What the duty of care asks of you in practice
The duty of care is one of the quieter parts of running a Delaware LLC, but it shapes how a manager is expected to behave when making decisions on behalf of the company. At its core it asks a simple question. Did the person making the decision take reasonable steps to inform themselves before acting. The standard borrowed from Delaware corporate law is that of an ordinarily prudent person in a similar position and under similar circumstances. It is not a standard of perfection and it does not require a manager to be right. It requires the manager to have made an effort to understand the relevant facts before committing the company to a course of action.
For a non-resident founder forming a Delaware LLC, this matters because the duty travels with the role rather than with citizenship or residence. A founder in Lagos, Karachi, or Buenos Aires who manages a Delaware LLC carries the same baseline expectation as a manager sitting in Wilmington. The geography of the owner does not dilute the standard that Delaware law applies by analogy to the entity.

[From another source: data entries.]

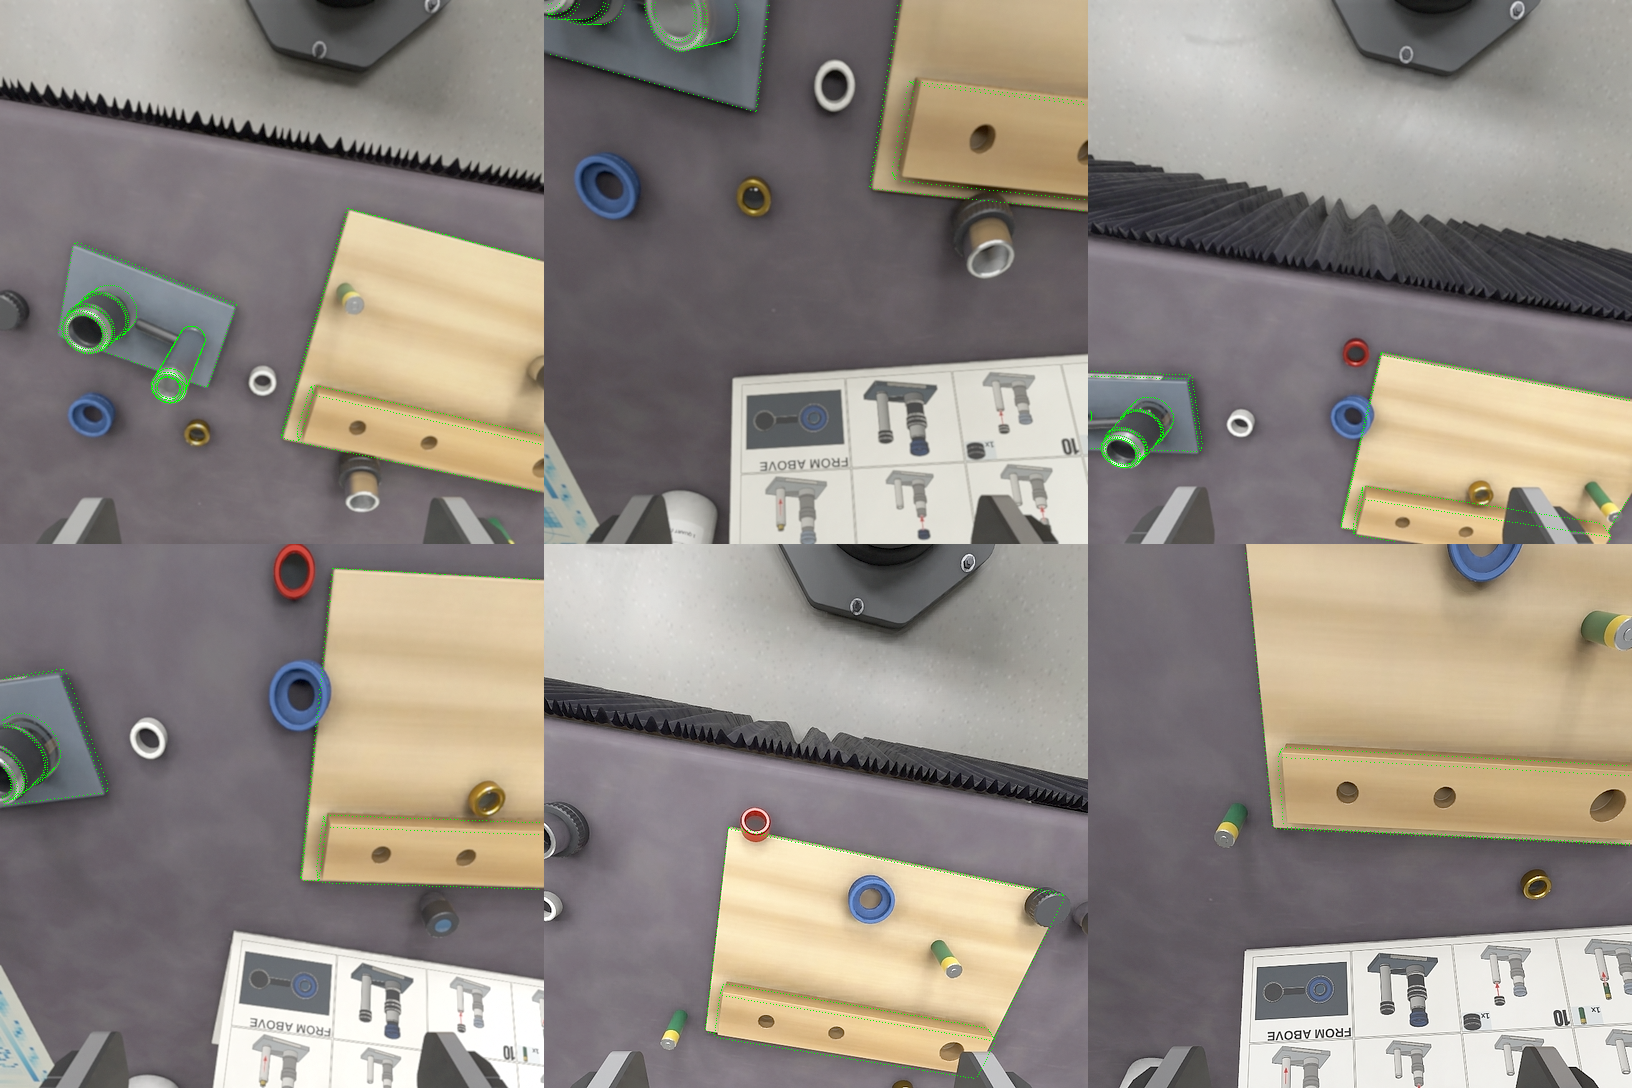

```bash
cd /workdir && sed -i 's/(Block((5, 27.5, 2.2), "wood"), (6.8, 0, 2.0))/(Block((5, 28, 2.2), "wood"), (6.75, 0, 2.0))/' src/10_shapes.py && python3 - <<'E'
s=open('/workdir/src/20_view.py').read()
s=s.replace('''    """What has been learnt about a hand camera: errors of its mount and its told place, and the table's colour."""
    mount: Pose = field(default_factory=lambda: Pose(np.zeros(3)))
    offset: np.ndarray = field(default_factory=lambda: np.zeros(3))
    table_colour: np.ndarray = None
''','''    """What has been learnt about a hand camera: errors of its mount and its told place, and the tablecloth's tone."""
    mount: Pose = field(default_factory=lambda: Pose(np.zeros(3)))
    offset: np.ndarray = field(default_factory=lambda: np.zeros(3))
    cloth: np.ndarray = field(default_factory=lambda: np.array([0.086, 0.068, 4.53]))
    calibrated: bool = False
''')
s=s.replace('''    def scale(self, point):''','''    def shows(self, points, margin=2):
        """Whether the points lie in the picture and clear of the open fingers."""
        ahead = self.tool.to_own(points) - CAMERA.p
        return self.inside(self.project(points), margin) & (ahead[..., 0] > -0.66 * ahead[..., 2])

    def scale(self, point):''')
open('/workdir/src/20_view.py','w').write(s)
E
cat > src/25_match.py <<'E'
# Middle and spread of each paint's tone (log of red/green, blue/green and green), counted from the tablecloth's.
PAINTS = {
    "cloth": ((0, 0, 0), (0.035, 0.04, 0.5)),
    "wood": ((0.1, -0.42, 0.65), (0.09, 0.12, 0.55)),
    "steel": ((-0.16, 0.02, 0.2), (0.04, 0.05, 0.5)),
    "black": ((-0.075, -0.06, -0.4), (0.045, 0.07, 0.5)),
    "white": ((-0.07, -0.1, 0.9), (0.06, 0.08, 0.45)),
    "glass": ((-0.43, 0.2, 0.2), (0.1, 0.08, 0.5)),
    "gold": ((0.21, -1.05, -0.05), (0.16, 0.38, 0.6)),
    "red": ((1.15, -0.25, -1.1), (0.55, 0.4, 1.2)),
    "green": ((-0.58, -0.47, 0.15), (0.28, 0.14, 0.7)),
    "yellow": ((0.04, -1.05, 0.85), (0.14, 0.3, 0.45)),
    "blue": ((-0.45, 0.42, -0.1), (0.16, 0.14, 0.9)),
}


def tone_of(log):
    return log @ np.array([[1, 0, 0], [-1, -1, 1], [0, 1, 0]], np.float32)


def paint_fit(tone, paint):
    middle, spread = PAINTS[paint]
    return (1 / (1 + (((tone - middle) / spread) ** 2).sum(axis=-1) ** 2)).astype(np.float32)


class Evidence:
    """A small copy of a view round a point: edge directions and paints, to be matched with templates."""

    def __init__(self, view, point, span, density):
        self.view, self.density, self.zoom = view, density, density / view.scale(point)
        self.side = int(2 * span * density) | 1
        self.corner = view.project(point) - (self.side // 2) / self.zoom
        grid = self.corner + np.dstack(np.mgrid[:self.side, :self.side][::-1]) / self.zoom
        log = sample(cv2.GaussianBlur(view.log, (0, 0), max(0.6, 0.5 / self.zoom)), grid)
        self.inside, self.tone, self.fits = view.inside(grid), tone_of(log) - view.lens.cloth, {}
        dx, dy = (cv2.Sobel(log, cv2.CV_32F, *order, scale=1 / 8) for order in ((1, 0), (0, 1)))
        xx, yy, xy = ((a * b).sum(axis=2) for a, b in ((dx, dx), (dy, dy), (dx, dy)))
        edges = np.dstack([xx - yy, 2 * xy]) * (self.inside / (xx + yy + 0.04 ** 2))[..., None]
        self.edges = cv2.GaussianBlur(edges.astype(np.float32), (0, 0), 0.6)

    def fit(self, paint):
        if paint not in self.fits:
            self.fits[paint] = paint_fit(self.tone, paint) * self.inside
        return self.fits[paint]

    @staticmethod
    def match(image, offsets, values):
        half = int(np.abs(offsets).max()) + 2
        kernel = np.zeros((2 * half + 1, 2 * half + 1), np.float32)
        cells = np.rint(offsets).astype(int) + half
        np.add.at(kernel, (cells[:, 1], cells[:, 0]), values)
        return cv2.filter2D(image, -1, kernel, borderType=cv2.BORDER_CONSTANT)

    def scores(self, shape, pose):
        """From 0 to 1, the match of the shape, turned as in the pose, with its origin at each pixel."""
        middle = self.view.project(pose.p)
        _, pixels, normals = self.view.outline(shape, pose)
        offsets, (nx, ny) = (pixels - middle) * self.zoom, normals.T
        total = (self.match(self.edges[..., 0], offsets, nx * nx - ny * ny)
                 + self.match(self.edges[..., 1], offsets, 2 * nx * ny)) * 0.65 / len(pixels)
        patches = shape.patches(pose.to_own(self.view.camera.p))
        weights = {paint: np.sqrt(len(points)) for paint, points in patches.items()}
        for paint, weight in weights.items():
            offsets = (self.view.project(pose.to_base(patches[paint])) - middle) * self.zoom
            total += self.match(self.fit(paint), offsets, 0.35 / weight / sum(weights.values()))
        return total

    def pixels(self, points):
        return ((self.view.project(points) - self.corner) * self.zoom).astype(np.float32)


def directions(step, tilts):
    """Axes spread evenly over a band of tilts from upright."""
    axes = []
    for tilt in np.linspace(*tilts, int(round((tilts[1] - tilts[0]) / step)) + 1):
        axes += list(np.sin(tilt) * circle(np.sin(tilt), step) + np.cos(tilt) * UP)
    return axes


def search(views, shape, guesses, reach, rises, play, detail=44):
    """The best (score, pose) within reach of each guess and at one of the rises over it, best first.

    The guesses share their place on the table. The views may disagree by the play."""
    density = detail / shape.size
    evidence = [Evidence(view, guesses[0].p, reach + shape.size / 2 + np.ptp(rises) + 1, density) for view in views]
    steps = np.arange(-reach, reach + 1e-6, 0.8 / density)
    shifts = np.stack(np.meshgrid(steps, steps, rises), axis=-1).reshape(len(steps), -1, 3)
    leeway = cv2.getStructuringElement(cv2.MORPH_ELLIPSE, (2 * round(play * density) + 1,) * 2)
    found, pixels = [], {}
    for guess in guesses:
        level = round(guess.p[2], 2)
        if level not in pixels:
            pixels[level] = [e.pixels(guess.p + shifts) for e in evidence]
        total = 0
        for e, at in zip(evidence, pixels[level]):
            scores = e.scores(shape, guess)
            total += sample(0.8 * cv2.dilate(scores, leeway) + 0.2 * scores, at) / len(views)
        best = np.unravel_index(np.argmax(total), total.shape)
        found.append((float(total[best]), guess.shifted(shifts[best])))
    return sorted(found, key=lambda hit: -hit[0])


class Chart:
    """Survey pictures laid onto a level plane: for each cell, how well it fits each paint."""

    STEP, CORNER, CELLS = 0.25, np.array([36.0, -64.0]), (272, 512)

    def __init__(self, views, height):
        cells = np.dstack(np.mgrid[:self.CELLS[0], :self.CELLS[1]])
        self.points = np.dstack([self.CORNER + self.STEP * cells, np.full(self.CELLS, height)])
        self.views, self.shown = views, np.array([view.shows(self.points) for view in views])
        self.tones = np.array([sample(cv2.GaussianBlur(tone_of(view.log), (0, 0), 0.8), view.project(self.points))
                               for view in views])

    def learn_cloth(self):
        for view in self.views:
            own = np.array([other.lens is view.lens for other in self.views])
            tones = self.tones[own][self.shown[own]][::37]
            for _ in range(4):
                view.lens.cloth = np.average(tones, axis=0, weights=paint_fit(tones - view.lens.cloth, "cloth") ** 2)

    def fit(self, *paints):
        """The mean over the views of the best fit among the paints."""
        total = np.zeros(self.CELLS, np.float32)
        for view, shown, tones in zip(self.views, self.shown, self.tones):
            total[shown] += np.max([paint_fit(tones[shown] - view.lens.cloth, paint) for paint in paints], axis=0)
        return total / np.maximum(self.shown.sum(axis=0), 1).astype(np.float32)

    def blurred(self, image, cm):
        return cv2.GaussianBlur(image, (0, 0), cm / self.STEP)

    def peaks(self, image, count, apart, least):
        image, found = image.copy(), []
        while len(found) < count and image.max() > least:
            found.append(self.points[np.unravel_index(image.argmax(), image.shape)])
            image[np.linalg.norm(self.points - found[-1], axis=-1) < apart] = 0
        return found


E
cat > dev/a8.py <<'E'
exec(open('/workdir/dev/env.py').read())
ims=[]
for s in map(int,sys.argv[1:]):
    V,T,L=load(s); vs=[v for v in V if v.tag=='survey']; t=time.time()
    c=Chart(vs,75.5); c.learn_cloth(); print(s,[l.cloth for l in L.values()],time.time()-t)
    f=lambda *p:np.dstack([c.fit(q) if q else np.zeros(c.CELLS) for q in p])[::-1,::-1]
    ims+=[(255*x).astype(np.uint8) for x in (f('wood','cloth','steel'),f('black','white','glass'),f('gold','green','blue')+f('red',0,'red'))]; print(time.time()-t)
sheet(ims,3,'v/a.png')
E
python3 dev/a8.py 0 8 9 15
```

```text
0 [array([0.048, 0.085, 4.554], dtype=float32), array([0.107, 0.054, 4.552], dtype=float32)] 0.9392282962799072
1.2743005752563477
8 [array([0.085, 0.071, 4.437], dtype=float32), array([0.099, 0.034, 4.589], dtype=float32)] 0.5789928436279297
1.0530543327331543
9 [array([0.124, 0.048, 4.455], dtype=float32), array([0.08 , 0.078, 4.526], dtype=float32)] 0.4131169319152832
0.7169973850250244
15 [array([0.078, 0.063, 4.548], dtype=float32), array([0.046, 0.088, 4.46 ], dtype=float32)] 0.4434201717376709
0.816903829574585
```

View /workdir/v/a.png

What changes is the practical difficulty of meeting it, because a founder operating across time zones and from a distance may have less direct visibility into contracts, counterparties, and filings.
In day to day terms, meeting the duty of care looks like reading the agreements you sign, understanding the major financial commitments you make, keeping notes on why you chose a vendor or a price, and not approving consequential transactions on a whim. It is process more than outcome. A decision that turns out badly is not automatically a breach. A decision made with no information at all is the kind of conduct the duty is designed to discourage.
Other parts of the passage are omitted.